Then my mother showed up wanting me to join the dead instead of moving on herself. I was quite aggravated as we had already had this discussion several times while she was alive. We finally got through the “You are DEAD and I am alive” conversation and she went to stand with the dead. And while there were a whole lot of dead people, all of them were people of my parents generation. And all of them were fixated on the world of the living. None of them had moved on to where ever it is the dead go or done what ever it is the dead do. They were just hanging out without any physical body being jealous of the living. While I wondered what to do with them, the starry night sky and pearly gates from my Heliacal Risings post appeared and began to shine down on the group. Each person looked up, saw their star, and then shot up to take their place in the heavens. It was a great relief. Unfortunately, even having gotten the dead to where they belonged, my liver was still obstructed and I was still contracting the Xin Bao, the inner space that allows the energies to move so that we can manifest a physical body. And that leaves the San Jaio, the yang energy, with no room to move.
It turns out I haven’t been healing because I have been compensating for both the physical block in the physical organ of the liver, and the energetic blockage of the Triple Heater for most of my life, as well as wrestling the recently dead. And apparently, it takes a lightning strike to get things to moving in my case because this pattern of blocked and contracted energy was not overt until it was made quite clear that my body was NOT moving energy as it should. On the physical level the post-lightning acupuncture treatment got a whole bunch more burnt hard rubber molds of its inner landscape out of my liver, which FINALLY relieved the pressure on the blood supply that has been seriously cramping my activities. Opening up the energetic doorways between the Upper and Middle Heaters was a grand and novel experience though.
It has occurred to me that the reason my liver was unable to heal properly from the original injury may well have been because of the energetic imbalance. I also realized that the reason I had been able to move my unhappy ancestors from the upper heater into the middle and keep them there until I had things in order was because my whole lineage had lost the energetic connection between the heaters. When the people of the Oak tree on my father’s side of the family refused their shamanic heritage, they shut down their ability to move and see energy. The Oak tree and the human Druids both ground the lightning to purify, revitalize and illuminate themselves.
I don’t know how much of the disruption is rooted in the physical destruction of the old Oak forests of Europe and how much is in the human trauma. What I do know is that the there has been a positive feedback loop between the two. The human trauma results in more damage to the ecosystem and the Plant people, and that damage retraumatizes the humans. The prevalence of chronic illness both mental and physical as well as the propensity to addiction for many generations in my lineage then becomes perfectly reasonable symptoms of an energetic disorder. And I now have the option to heal that fundamental disorder in the movement of yin and yang from energy to matter as do my living relatives.
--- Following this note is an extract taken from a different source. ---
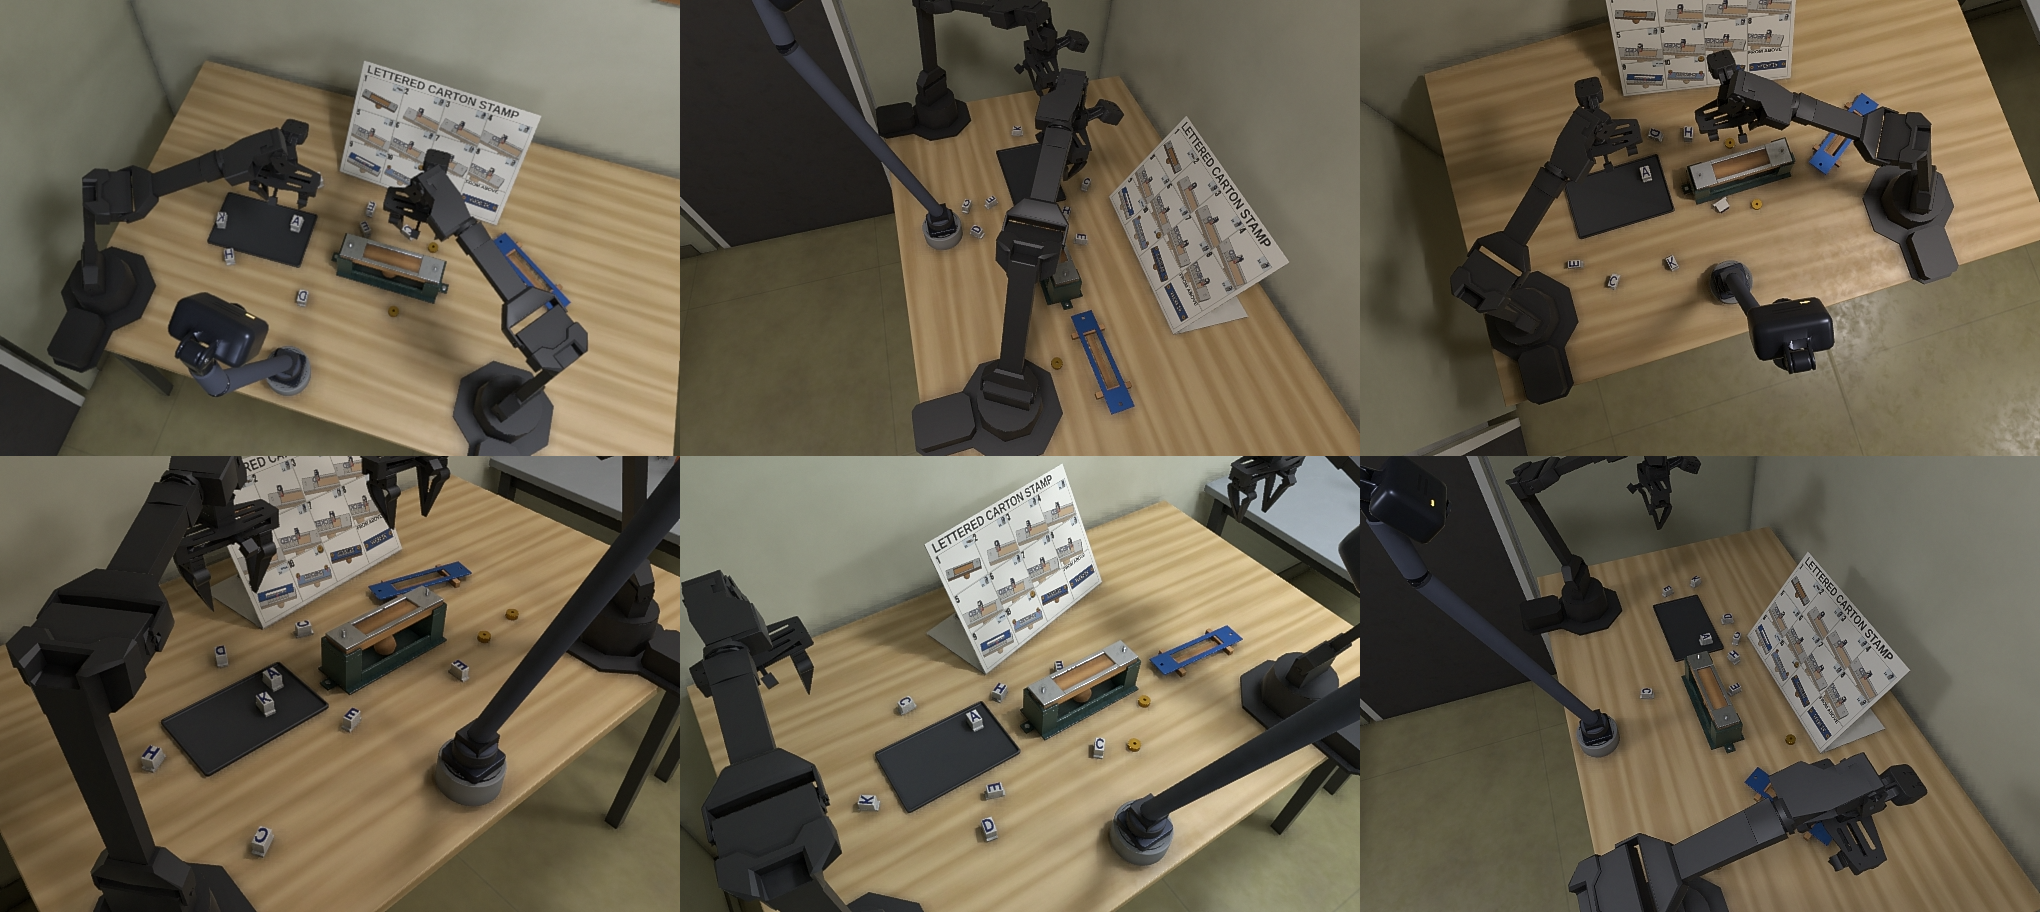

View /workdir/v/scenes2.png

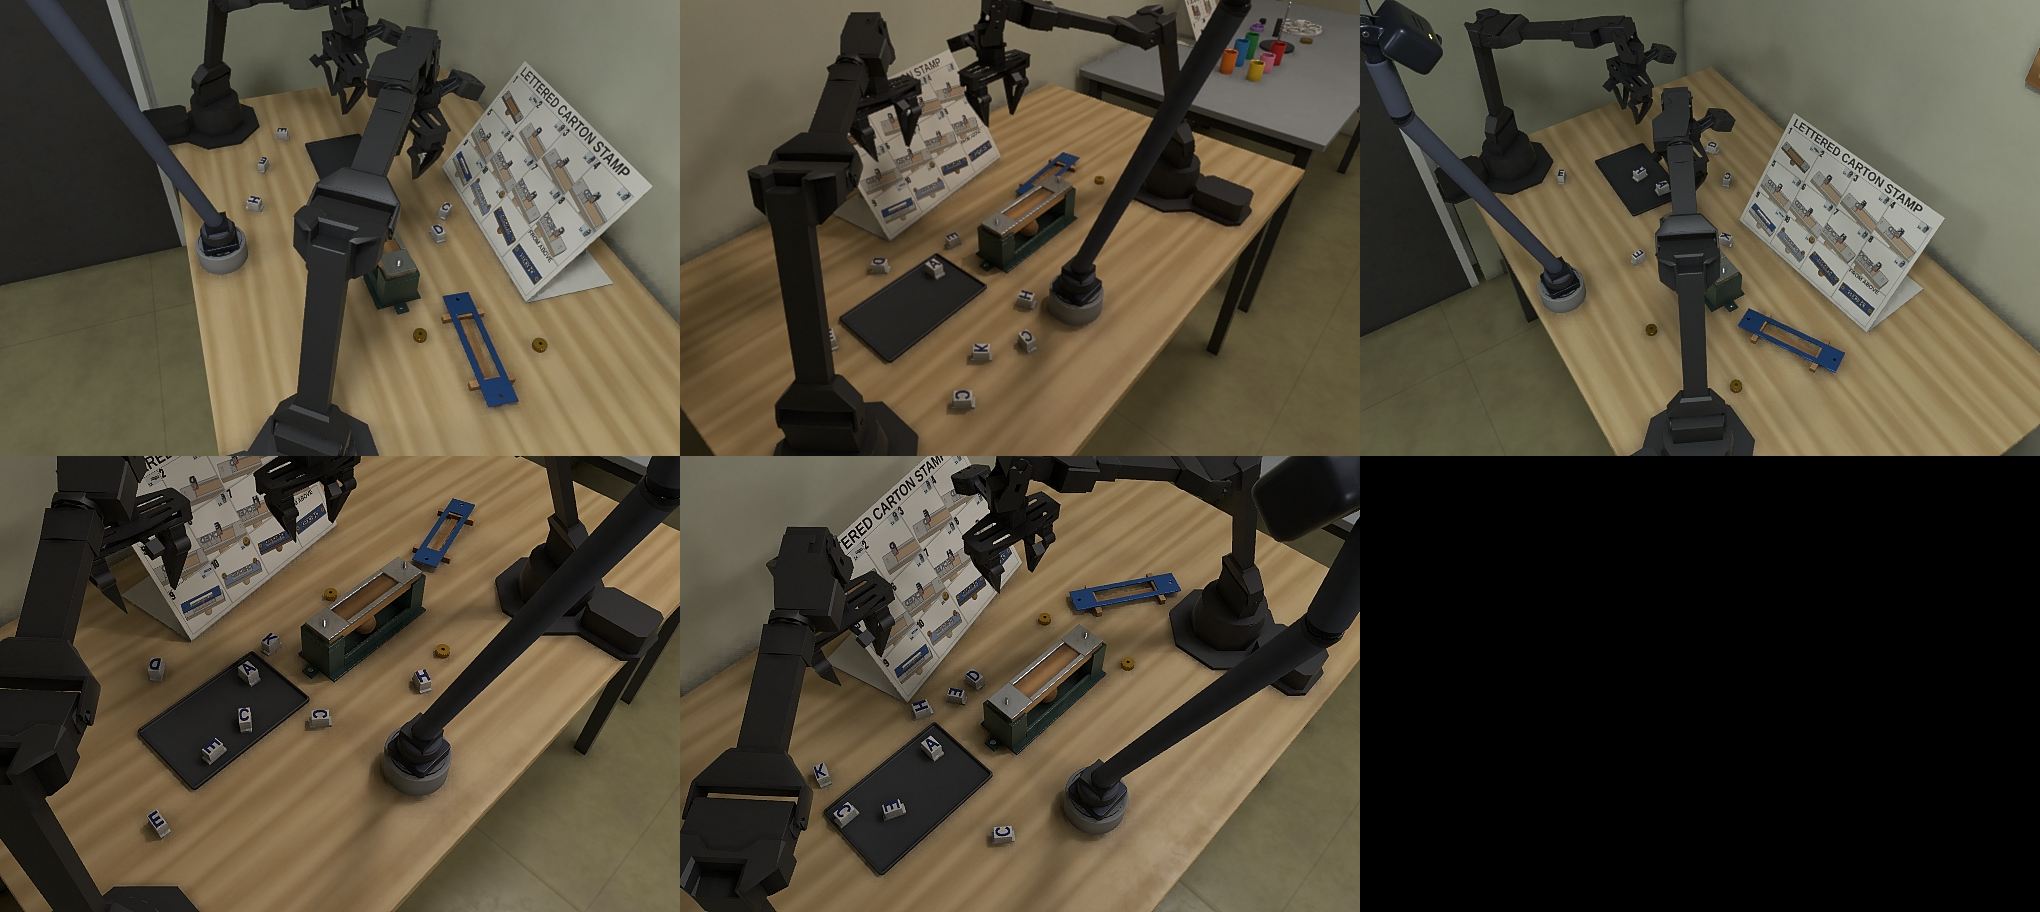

There is a lot of online discussion about shamanism and religion. In my experience, religion can be left in the church 6 days and 23 hours out of the 7, but shamanism is about survival skills. So now you know that the reason I do all this shamanic stuff and pursue obscure archeo-astronomical observations is so that I have the knowledge and skill I need when lightning strikes and the unhappy dead drop in. And the reason to share it all in an public blog? Well, what better way to let the yang energy move down as it requested than to let it loose on the world wide web to be downloaded where ever there is a spark of recognition?
click here to find starting points for shamanism, chronic pain and horse training
love the first half of this post, I was struck by lightning when I was 21 (down the telephone line) so I can empathise 😉 LOVE the idea of your first job. Wow, I would love to do something like that – I see myself as a bit of a lightning magnet, guess that is not such a great thing.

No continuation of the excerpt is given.